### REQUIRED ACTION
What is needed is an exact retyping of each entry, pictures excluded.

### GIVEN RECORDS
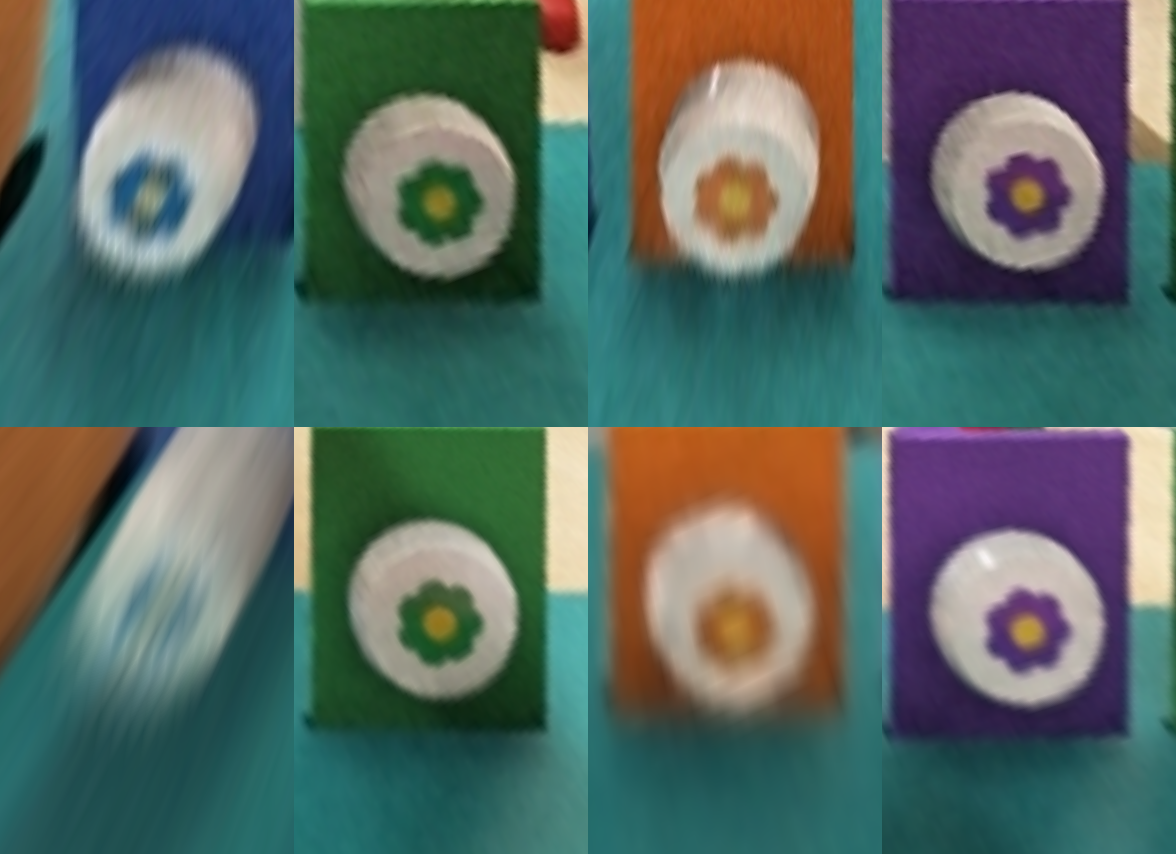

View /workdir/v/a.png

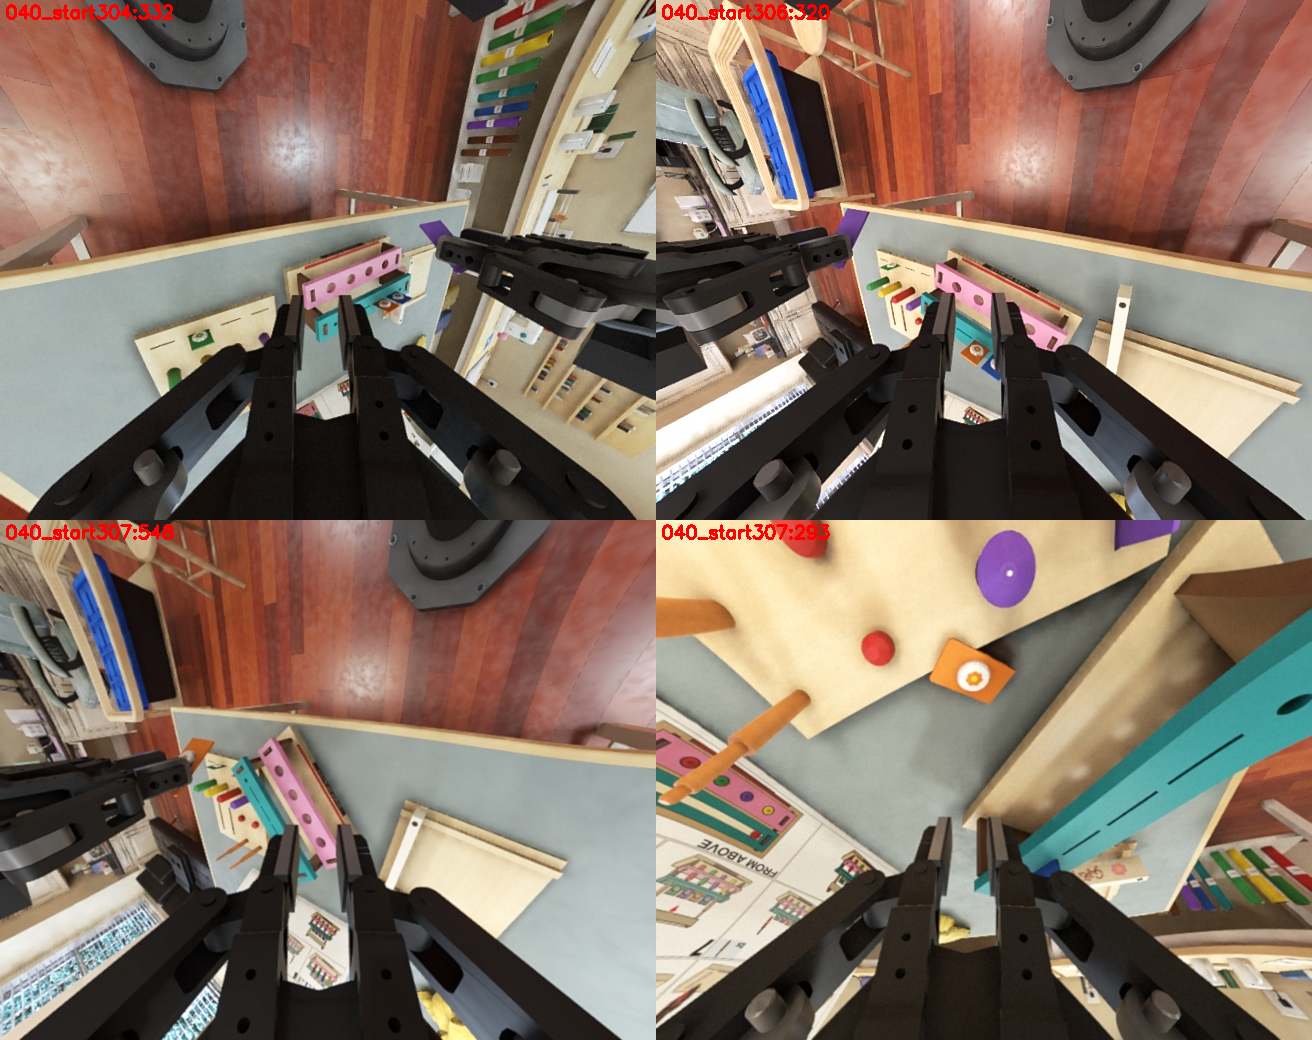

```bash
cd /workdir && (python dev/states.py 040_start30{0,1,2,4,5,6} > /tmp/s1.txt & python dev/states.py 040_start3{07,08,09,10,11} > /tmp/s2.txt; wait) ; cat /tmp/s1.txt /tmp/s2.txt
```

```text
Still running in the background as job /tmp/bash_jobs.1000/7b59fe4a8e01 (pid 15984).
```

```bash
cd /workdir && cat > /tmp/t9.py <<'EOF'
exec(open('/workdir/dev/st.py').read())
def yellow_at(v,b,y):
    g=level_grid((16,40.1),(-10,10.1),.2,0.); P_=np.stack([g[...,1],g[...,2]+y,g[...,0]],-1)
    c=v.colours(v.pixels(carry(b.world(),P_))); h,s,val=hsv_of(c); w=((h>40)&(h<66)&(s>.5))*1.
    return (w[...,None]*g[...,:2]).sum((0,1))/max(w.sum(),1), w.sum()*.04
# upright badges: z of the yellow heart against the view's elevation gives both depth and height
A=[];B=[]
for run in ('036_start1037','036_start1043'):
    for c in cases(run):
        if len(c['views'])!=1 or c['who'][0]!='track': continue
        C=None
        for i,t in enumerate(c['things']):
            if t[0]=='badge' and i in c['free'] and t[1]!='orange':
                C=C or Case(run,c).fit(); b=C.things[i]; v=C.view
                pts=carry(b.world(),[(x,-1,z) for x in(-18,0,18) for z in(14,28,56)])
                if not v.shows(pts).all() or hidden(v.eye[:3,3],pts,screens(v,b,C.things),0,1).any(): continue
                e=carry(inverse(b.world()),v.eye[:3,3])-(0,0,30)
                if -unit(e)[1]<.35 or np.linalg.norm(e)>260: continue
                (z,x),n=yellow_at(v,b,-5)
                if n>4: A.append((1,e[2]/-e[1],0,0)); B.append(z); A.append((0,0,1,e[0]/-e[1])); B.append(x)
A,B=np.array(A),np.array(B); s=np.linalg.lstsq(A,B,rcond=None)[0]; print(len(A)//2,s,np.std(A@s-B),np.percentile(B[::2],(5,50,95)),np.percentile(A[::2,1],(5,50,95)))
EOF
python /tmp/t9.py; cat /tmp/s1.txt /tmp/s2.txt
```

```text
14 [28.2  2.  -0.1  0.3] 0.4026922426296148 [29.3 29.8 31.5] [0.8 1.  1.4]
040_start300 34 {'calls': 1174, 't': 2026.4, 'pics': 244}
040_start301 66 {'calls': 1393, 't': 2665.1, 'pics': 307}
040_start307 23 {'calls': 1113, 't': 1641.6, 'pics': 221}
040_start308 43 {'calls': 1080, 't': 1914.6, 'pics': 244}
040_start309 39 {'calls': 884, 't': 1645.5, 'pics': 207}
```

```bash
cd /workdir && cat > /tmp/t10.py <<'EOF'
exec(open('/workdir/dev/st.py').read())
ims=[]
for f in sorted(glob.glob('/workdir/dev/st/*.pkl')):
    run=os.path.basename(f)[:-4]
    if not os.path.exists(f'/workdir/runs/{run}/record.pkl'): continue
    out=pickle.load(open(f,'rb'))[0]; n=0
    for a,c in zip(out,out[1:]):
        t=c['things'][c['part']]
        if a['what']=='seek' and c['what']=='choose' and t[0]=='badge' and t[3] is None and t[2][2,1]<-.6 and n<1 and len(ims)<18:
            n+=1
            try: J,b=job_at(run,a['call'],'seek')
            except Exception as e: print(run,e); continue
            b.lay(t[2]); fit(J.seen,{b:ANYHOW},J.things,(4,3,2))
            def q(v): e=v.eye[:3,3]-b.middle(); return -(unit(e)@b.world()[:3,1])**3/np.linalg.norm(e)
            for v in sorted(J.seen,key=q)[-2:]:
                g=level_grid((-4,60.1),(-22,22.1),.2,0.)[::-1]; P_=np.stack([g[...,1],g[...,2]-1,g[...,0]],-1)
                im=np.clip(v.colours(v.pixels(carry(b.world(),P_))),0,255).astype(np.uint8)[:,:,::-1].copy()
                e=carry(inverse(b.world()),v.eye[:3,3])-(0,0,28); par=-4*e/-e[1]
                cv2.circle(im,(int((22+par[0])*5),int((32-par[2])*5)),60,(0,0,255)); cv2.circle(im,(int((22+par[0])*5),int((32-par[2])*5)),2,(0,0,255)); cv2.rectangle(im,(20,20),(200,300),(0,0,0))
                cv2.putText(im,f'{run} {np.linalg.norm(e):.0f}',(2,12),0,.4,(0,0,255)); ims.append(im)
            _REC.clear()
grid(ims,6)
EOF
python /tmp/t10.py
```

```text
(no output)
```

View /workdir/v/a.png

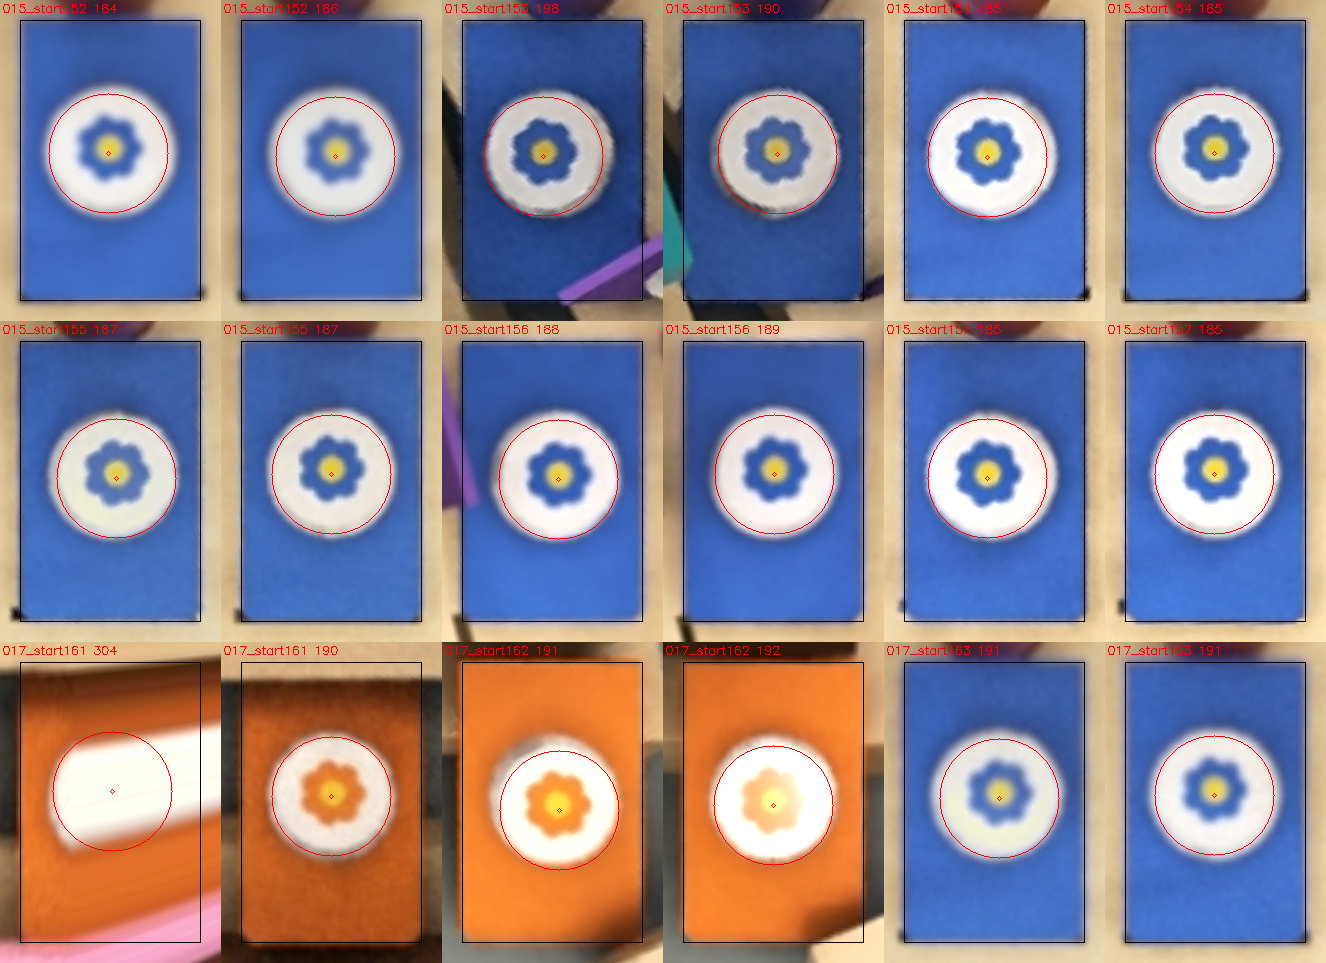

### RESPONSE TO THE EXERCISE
View /workdir/v/a.png


```bash
cd /workdir && (python dev/states.py 040_start30{0,1,2,4,5,6} > /tmp/s1.txt & python dev/states.py 040_start3{07,08,09,10,11} > /tmp/s2.txt; wait) ; cat /tmp/s1.txt /tmp/s2.txt
```

```text
Still running in the background as job /tmp/bash_jobs.1000/7b59fe4a8e01 (pid 15984).
```

```bash
cd /workdir && cat > /tmp/t9.py <<'EOF'
exec(open('/workdir/dev/st.py').read())
def yellow_at(v,b,y):
    g=level_grid((16,40.1),(-10,10.1),.2,0.); P_=np.stack([g[...,1],g[...,2]+y,g[...,0]],-1)
    c=v.colours(v.pixels(carry(b.world(),P_))); h,s,val=hsv_of(c); w=((h>40)&(h<66)&(s>.5))*1.
    return (w[...,None]*g[...,:2]).sum((0,1))/max(w.sum(),1), w.sum()*.04
# upright badges: z of the yellow heart against the view's elevation gives both depth and height
A=[];B=[]
for run in ('036_start1037','036_start1043'):
    for c in cases(run):
        if len(c['views'])!=1 or c['who'][0]!='track': continue
        C=None
        for i,t in enumerate(c['things']):
            if t[0]=='badge' and i in c['free'] and t[1]!='orange':
                C=C or Case(run,c).fit(); b=C.things[i]; v=C.view
                pts=carry(b.world(),[(x,-1,z) for x in(-18,0,18) for z in(14,28,56)])
                if not v.shows(pts).all() or hidden(v.eye[:3,3],pts,screens(v,b,C.things),0,1).any(): continue
                e=carry(inverse(b.world()),v.eye[:3,3])-(0,0,30)
                if -unit(e)[1]<.35 or np.linalg.norm(e)>260: continue
                (z,x),n=yellow_at(v,b,-5)
                if n>4: A.append((1,e[2]/-e[1],0,0)); B.append(z); A.append((0,0,1,e[0]/-e[1])); B.append(x)
A,B=np.array(A),np.array(B); s=np.linalg.lstsq(A,B,rcond=None)[0]; print(len(A)//2,s,np.std(A@s-B),np.percentile(B[::2],(5,50,95)),np.percentile(A[::2,1],(5,50,95)))
EOF
python /tmp/t9.py; cat /tmp/s1.txt /tmp/s2.txt
```

```text
14 [28.2  2.  -0.1  0.3] 0.4026922426296148 [29.3 29.8 31.5] [0.8 1.  1.4]
040_start300 34 {'calls': 1174, 't': 2026.4, 'pics': 244}
040_start301 66 {'calls': 1393, 't': 2665.1, 'pics': 307}
040_start307 23 {'calls': 1113, 't': 1641.6, 'pics': 221}
040_start308 43 {'calls': 1080, 't': 1914.6, 'pics': 244}
040_start309 39 {'calls': 884, 't': 1645.5, 'pics': 207}
```

```bash
cd /workdir && cat > /tmp/t10.py <<'EOF'
exec(open('/workdir/dev/st.py').read())
ims=[]
for f in sorted(glob.glob('/workdir/dev/st/*.pkl')):
    run=os.path.basename(f)[:-4]
    if not os.path.exists(f'/workdir/runs/{run}/record.pkl'): continue
    out=pickle.load(open(f,'rb'))[0]; n=0
    for a,c in zip(out,out[1:]):
        t=c['things'][c['part']]
        if a['what']=='seek' and c['what']=='choose' and t[0]=='badge' and t[3] is None and t[2][2,1]<-.6 and n<1 and len(ims)<18:
            n+=1
            try: J,b=job_at(run,a['call'],'seek')
            except Exception as e: print(run,e); continue
            b.lay(t[2]); fit(J.seen,{b:ANYHOW},J.things,(4,3,2))
            def q(v): e=v.eye[:3,3]-b.middle(); return -(unit(e)@b.world()[:3,1])**3/np.linalg.norm(e)
            for v in sorted(J.seen,key=q)[-2:]:
                g=level_grid((-4,60.1),(-22,22.1),.2,0.)[::-1]; P_=np.stack([g[...,1],g[...,2]-1,g[...,0]],-1)
                im=np.clip(v.colours(v.pixels(carry(b.world(),P_))),0,255).astype(np.uint8)[:,:,::-1].copy()
                e=carry(inverse(b.world()),v.eye[:3,3])-(0,0,28); par=-4*e/-e[1]
                cv2.circle(im,(int((22+par[0])*5),int((32-par[2])*5)),60,(0,0,255)); cv2.circle(im,(int((22+par[0])*5),int((32-par[2])*5)),2,(0,0,255)); cv2.rectangle(im,(20,20),(200,300),(0,0,0))
                cv2.putText(im,f'{run} {np.linalg.norm(e):.0f}',(2,12),0,.4,(0,0,255)); ims.append(im)
            _REC.clear()
grid(ims,6)
EOF
python /tmp/t10.py
```

```text
(no output)
```

View /workdir/v/a.png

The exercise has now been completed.